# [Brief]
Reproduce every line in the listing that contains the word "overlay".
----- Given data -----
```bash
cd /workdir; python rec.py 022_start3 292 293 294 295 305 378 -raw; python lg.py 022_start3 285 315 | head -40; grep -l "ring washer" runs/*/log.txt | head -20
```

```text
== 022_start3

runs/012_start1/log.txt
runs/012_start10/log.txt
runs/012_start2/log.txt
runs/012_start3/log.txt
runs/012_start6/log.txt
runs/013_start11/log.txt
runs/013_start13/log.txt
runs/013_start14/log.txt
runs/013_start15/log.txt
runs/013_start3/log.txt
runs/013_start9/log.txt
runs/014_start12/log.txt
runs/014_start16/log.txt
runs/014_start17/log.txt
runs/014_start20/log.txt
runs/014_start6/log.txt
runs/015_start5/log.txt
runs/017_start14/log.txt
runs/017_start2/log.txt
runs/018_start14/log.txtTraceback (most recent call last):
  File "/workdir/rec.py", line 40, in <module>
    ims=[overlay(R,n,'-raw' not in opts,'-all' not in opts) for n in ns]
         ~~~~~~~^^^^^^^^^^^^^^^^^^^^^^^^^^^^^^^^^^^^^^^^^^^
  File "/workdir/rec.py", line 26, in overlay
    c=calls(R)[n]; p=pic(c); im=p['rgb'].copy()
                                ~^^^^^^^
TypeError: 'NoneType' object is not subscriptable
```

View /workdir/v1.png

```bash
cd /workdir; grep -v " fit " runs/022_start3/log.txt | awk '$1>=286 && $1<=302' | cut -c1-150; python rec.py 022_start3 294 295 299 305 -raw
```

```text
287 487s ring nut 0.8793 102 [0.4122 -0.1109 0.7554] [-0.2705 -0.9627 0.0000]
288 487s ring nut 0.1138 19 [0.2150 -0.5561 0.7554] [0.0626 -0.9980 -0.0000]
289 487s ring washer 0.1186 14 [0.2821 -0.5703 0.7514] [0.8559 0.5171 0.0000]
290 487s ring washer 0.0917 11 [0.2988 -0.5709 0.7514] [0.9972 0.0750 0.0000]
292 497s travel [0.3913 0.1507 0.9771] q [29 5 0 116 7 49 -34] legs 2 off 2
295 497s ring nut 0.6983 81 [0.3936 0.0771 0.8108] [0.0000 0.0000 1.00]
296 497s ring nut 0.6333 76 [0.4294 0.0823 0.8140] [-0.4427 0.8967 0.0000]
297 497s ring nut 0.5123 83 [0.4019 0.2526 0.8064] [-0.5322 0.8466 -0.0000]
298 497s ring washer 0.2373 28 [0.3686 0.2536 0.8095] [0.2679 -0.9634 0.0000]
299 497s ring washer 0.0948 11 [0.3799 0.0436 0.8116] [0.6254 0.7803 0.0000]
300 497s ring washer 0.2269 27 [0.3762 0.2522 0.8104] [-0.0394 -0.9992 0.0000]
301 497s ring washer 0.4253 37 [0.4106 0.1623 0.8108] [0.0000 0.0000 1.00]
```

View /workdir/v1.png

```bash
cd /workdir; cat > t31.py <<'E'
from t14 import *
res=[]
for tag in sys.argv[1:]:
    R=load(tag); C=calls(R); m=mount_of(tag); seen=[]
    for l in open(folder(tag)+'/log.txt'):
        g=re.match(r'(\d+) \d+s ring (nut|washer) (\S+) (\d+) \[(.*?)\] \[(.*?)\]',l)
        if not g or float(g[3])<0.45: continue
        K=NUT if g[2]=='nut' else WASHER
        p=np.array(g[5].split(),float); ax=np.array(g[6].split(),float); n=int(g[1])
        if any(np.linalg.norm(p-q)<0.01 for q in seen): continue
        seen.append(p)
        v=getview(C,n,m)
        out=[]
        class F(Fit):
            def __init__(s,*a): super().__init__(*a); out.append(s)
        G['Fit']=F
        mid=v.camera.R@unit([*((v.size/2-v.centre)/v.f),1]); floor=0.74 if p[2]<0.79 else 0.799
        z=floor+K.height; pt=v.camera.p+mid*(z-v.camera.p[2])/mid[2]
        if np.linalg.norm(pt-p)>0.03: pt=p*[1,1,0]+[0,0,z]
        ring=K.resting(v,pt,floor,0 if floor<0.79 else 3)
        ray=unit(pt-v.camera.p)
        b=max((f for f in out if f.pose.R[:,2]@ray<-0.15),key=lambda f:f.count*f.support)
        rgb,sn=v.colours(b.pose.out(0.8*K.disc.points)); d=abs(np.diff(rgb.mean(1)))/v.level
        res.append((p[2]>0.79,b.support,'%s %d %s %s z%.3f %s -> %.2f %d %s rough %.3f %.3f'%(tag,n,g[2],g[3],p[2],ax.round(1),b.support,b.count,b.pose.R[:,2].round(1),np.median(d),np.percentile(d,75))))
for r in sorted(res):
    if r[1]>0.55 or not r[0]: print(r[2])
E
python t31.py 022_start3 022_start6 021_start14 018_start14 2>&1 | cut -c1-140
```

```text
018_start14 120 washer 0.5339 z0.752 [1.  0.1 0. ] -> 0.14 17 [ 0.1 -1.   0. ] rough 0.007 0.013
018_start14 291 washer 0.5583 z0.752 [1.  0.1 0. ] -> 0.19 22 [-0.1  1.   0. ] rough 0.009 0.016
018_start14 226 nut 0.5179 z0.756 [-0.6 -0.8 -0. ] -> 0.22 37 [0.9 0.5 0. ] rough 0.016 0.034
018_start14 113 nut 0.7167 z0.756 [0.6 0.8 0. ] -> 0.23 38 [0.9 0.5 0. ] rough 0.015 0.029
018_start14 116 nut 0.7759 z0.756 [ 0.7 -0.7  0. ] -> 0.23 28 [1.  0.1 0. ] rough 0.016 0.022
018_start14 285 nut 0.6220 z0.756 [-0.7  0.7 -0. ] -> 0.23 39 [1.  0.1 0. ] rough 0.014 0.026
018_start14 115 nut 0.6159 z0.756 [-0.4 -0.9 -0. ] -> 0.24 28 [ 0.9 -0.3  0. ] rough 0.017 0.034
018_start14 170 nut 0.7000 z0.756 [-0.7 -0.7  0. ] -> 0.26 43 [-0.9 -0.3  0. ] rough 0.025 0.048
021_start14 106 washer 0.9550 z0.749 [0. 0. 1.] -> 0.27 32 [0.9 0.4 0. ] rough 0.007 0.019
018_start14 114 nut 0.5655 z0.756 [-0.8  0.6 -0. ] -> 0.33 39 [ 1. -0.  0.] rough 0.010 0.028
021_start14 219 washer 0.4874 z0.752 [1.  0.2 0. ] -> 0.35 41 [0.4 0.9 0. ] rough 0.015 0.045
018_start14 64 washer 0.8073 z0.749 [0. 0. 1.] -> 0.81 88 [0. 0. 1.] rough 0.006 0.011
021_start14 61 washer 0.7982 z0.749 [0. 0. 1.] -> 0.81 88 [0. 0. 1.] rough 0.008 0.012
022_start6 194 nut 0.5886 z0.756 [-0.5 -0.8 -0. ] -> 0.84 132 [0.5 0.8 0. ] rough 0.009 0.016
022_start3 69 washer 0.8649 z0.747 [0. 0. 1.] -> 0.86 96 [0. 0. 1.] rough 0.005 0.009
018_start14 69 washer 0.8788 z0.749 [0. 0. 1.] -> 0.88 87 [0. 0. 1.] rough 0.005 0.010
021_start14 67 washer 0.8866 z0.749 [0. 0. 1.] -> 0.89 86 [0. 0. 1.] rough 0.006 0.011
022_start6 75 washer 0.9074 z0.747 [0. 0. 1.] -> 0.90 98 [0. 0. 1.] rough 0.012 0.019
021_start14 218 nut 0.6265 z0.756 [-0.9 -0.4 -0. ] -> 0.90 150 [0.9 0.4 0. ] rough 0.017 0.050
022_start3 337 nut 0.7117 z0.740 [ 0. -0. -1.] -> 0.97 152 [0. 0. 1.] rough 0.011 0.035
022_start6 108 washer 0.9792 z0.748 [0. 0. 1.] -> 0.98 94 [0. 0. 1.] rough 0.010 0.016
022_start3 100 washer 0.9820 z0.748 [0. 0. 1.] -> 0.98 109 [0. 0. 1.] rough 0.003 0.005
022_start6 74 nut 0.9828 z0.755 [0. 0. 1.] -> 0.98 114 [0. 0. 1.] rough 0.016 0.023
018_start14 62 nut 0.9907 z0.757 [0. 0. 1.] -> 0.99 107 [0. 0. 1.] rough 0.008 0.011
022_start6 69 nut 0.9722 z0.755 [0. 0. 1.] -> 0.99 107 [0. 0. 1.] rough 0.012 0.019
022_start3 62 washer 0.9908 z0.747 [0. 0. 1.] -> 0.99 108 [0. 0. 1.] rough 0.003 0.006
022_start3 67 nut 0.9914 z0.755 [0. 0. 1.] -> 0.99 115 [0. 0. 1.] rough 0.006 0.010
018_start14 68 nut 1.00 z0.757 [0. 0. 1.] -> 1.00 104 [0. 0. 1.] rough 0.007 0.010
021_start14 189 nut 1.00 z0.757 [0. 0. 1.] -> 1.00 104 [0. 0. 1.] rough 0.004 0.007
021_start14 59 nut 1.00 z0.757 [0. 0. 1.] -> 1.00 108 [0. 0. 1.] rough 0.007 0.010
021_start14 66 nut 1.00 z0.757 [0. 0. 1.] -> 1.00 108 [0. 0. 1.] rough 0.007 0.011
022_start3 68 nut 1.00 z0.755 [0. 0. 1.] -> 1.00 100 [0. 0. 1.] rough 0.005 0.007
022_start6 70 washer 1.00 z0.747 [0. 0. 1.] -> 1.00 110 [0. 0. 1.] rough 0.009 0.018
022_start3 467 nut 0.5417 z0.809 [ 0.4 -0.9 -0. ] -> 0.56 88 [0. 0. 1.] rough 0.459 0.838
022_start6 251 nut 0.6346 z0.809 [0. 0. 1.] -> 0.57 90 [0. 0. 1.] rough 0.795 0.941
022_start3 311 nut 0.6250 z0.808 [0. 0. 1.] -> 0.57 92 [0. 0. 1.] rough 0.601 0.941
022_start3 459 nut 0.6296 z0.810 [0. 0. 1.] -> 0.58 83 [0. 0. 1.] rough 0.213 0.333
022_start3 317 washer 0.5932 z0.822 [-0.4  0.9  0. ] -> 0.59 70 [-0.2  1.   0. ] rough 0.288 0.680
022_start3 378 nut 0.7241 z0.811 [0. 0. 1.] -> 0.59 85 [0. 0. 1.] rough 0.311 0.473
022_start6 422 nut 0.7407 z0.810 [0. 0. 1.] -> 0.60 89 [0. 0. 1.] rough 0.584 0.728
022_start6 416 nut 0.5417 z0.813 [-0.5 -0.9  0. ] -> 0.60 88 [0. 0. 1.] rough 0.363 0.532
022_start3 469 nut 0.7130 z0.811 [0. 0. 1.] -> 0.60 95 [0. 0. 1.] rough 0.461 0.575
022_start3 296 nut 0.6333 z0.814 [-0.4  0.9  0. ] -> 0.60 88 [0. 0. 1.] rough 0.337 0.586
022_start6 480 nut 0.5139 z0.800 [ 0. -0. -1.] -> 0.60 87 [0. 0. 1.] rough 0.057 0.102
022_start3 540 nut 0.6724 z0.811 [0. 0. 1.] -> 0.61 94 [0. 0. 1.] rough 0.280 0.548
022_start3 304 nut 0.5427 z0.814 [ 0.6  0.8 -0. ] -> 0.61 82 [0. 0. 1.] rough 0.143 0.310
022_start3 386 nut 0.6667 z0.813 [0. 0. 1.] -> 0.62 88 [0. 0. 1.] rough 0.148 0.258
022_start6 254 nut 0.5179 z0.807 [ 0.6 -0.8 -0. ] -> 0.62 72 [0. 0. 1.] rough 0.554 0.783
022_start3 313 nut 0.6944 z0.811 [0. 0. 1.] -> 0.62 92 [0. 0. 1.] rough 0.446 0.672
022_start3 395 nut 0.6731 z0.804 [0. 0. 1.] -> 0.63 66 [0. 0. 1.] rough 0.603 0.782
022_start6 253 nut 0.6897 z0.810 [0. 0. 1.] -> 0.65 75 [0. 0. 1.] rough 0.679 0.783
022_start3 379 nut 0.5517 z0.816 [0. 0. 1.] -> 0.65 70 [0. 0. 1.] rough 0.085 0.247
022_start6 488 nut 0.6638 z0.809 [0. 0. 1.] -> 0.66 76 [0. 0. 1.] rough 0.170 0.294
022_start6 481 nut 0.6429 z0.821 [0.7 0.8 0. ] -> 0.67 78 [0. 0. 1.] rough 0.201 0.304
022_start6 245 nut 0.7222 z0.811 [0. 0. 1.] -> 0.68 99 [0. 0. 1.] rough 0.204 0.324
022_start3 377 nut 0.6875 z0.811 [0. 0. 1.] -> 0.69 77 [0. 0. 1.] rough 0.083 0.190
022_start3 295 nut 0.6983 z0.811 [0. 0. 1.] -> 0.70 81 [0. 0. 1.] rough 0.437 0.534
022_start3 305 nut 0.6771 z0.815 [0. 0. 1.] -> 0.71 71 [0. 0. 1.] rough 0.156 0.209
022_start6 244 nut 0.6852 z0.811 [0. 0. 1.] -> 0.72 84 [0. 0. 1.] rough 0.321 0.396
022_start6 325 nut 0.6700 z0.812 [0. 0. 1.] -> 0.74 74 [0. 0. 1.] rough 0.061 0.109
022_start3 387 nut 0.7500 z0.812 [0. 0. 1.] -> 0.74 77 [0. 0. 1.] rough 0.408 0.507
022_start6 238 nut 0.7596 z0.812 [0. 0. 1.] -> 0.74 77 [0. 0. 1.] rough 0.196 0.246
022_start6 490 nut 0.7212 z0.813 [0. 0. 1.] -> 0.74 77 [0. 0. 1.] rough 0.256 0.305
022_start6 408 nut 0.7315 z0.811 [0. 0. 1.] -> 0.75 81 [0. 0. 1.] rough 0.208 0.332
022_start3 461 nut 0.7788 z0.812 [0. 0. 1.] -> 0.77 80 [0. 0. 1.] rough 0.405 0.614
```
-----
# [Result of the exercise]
    ims=[overlay(R,n,'-raw' not in opts,'-all' not in opts) for n in ns]
  File "/workdir/rec.py", line 26, in overlay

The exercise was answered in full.